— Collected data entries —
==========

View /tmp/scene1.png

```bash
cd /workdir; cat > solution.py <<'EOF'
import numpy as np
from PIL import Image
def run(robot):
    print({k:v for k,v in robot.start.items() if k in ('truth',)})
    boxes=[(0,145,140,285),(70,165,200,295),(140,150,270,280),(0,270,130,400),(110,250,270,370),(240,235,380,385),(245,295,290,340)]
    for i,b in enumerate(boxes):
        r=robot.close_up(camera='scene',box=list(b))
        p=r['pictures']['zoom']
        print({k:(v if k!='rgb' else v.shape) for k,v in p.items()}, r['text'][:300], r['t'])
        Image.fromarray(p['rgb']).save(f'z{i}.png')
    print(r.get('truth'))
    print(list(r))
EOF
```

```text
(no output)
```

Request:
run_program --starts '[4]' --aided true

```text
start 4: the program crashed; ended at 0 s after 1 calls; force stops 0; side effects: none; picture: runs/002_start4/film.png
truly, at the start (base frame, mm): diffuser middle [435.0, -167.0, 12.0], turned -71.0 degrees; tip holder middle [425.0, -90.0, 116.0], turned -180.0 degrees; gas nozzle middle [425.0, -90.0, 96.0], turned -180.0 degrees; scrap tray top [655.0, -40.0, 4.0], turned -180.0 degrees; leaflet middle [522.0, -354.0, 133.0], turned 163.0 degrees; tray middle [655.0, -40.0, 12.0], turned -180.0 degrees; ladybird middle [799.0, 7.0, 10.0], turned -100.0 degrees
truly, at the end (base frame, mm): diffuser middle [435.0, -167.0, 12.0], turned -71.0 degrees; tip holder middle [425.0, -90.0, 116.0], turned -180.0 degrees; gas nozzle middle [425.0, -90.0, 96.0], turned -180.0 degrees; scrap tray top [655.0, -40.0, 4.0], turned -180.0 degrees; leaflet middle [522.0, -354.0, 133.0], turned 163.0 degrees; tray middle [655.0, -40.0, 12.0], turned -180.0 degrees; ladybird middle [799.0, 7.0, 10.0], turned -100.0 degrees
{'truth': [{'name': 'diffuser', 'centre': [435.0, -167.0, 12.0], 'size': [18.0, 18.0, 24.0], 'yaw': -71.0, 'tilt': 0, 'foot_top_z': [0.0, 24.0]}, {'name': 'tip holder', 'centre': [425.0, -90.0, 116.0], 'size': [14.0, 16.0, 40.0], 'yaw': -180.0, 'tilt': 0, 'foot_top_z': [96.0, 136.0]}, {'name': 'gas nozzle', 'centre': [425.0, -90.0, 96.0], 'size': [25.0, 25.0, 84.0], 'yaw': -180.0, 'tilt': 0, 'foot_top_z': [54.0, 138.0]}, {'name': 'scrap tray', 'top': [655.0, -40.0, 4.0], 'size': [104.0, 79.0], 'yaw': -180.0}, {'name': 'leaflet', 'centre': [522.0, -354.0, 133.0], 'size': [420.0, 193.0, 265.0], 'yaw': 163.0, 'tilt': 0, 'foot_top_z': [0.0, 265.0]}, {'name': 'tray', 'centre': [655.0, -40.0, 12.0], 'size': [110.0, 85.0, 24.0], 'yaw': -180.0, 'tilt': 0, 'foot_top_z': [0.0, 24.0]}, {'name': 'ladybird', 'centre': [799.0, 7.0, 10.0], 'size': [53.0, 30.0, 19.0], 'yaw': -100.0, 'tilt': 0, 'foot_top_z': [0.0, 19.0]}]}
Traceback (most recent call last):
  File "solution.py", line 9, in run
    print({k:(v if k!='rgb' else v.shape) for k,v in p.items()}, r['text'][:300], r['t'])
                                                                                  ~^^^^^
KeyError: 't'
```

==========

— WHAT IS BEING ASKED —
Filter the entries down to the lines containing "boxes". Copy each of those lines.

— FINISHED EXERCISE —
    boxes=[(0,145,140,285),(70,165,200,295),(140,150,270,280),(0,270,130,400),(110,250,270,370),(240,235,380,385),(245,295,290,340)]
    for i,b in enumerate(boxes):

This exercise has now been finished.